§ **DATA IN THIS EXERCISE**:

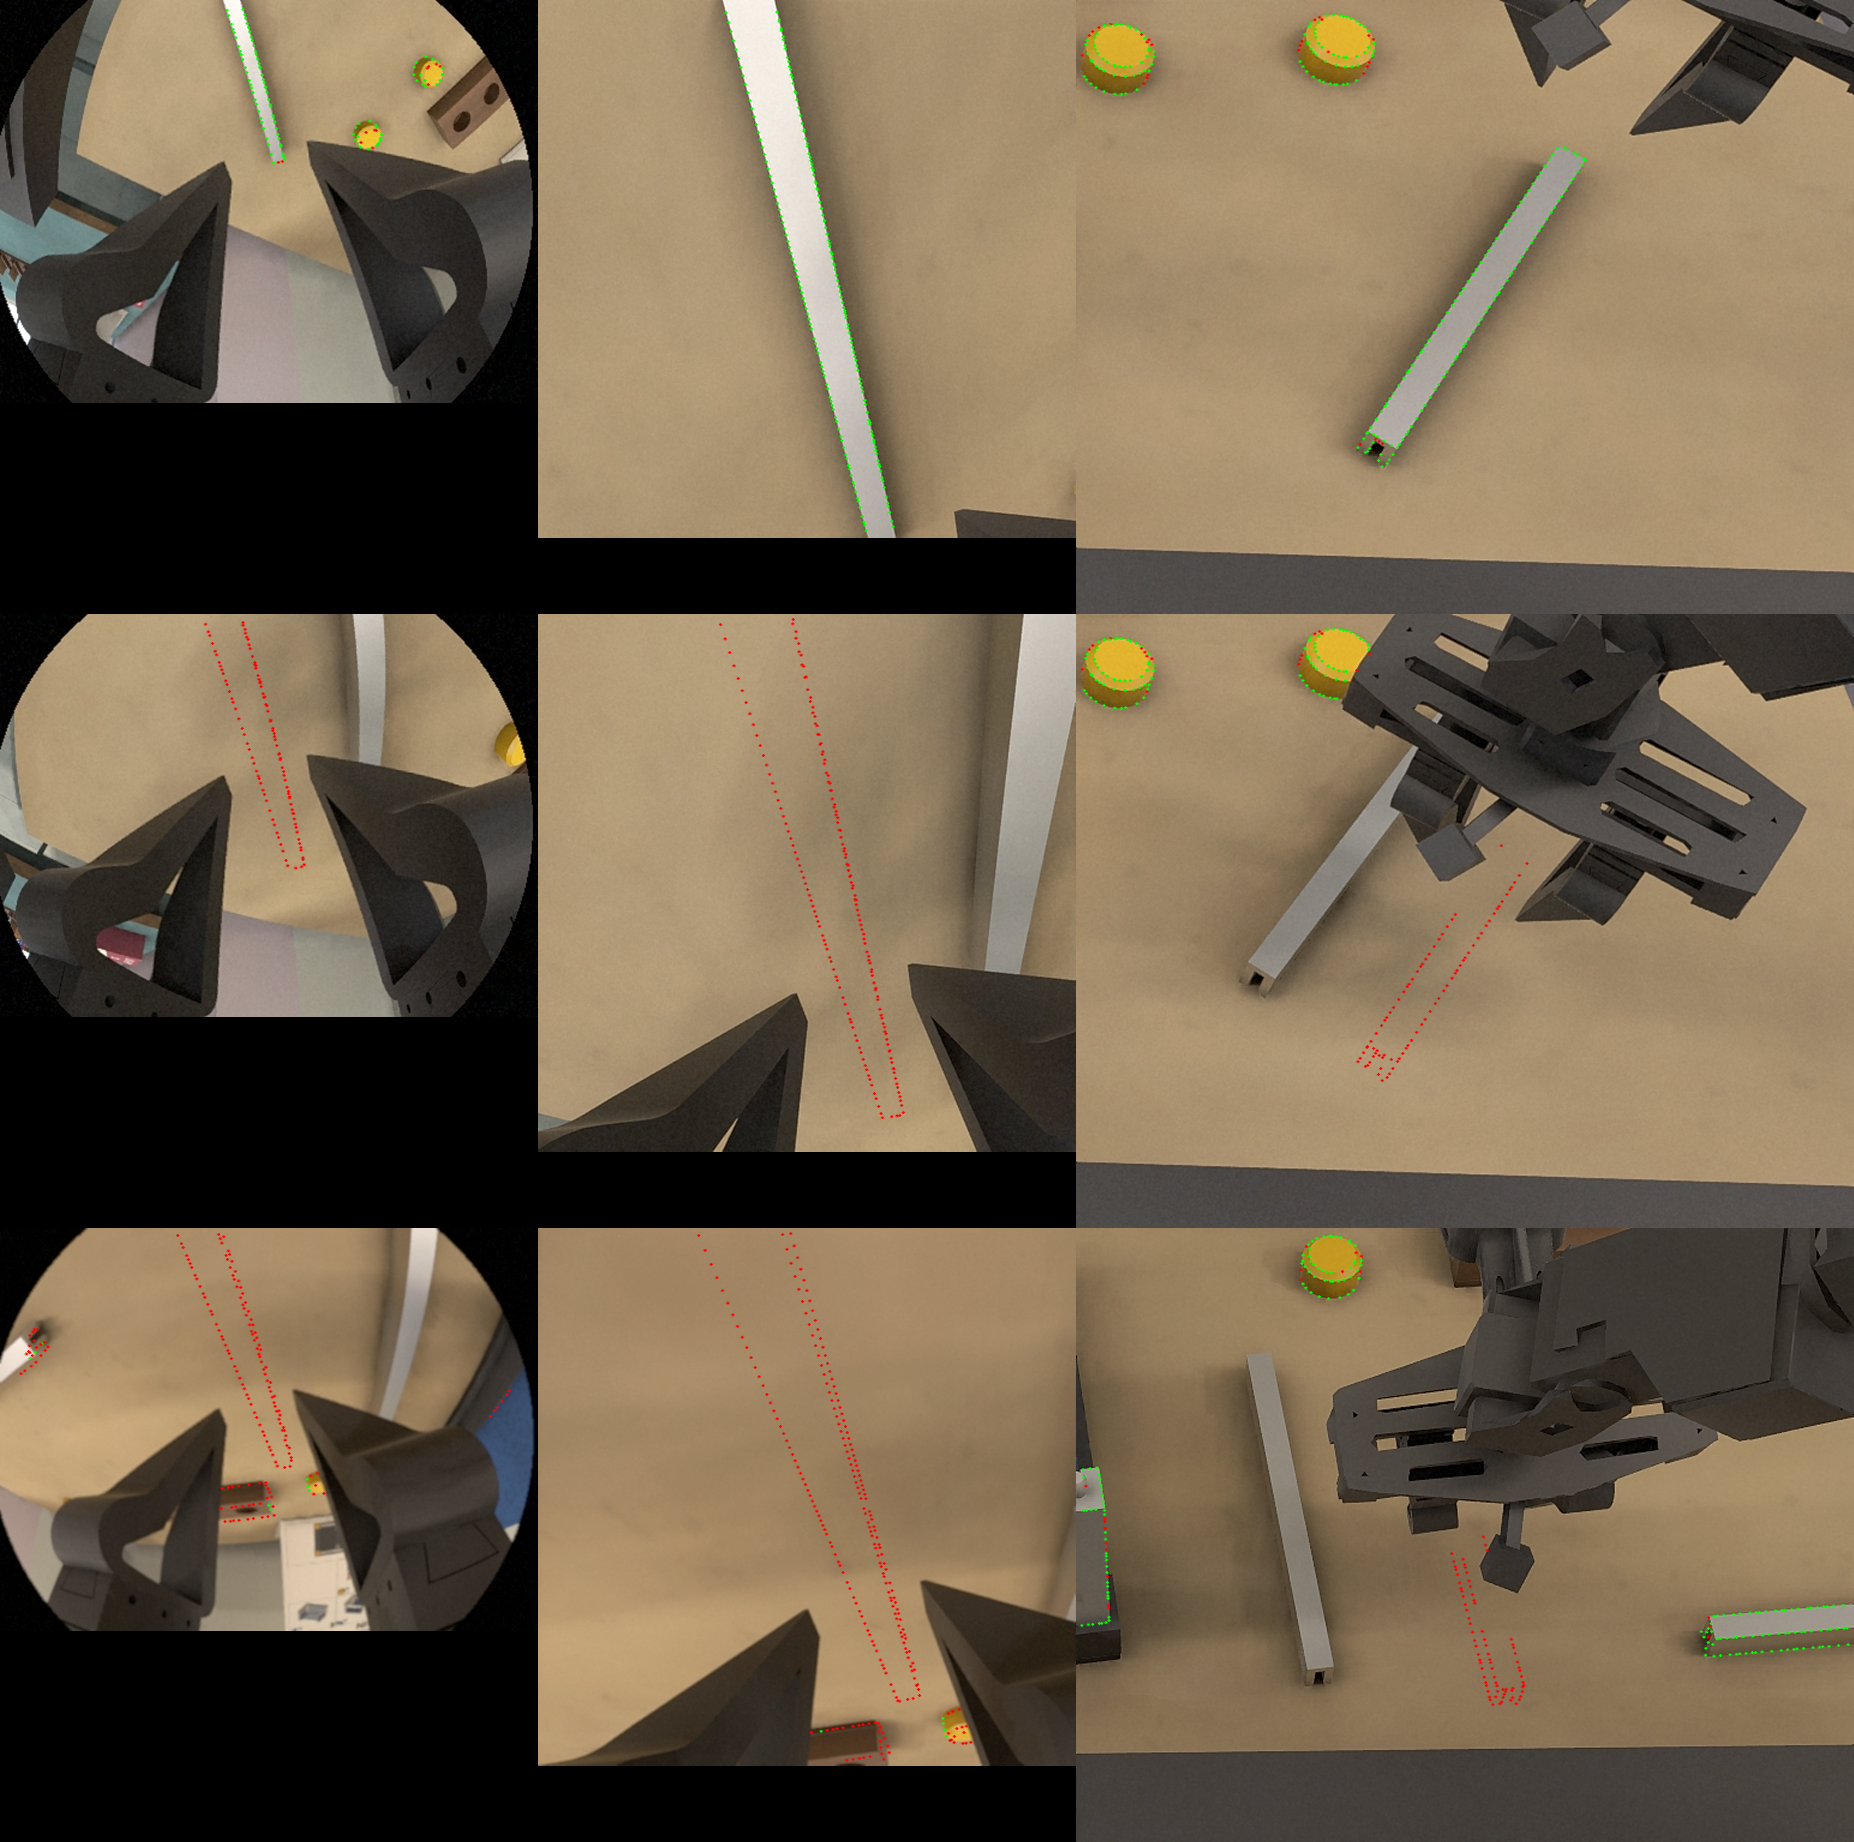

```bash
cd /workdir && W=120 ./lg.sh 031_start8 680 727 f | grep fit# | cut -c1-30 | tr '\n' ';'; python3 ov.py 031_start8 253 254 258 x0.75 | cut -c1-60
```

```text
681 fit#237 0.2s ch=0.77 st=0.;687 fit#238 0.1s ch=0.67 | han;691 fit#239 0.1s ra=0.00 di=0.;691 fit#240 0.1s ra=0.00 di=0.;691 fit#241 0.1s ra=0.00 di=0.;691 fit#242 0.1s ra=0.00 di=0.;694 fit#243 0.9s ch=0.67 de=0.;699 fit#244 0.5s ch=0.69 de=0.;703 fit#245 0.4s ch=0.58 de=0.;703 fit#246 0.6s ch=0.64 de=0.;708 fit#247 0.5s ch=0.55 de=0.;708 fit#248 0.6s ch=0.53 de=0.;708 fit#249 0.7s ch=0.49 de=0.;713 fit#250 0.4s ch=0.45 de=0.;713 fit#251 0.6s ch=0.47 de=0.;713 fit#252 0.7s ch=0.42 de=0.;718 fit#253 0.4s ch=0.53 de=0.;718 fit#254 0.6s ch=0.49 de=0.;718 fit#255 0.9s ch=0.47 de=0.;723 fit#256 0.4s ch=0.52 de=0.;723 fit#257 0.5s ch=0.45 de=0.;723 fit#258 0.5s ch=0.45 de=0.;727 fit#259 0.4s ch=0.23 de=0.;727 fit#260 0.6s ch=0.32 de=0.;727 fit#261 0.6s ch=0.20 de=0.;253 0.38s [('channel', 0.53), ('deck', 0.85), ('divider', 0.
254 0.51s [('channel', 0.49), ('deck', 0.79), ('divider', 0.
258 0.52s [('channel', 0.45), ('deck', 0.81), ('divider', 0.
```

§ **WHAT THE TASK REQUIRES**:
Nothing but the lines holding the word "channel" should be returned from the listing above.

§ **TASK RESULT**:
681 fit#237 0.2s ch=0.77 st=0.;687 fit#238 0.1s ch=0.67 | han;691 fit#239 0.1s ra=0.00 di=0.;691 fit#240 0.1s ra=0.00 di=0.;691 fit#241 0.1s ra=0.00 di=0.;691 fit#242 0.1s ra=0.00 di=0.;694 fit#243 0.9s ch=0.67 de=0.;699 fit#244 0.5s ch=0.69 de=0.;703 fit#245 0.4s ch=0.58 de=0.;703 fit#246 0.6s ch=0.64 de=0.;708 fit#247 0.5s ch=0.55 de=0.;708 fit#248 0.6s ch=0.53 de=0.;708 fit#249 0.7s ch=0.49 de=0.;713 fit#250 0.4s ch=0.45 de=0.;713 fit#251 0.6s ch=0.47 de=0.;713 fit#252 0.7s ch=0.42 de=0.;718 fit#253 0.4s ch=0.53 de=0.;718 fit#254 0.6s ch=0.49 de=0.;718 fit#255 0.9s ch=0.47 de=0.;723 fit#256 0.4s ch=0.52 de=0.;723 fit#257 0.5s ch=0.45 de=0.;723 fit#258 0.5s ch=0.45 de=0.;727 fit#259 0.4s ch=0.23 de=0.;727 fit#260 0.6s ch=0.32 de=0.;727 fit#261 0.6s ch=0.20 de=0.;253 0.38s [('channel', 0.53), ('deck', 0.85), ('divider', 0.
254 0.51s [('channel', 0.49), ('deck', 0.79), ('divider', 0.
258 0.52s [('channel', 0.45), ('deck', 0.81), ('divider', 0.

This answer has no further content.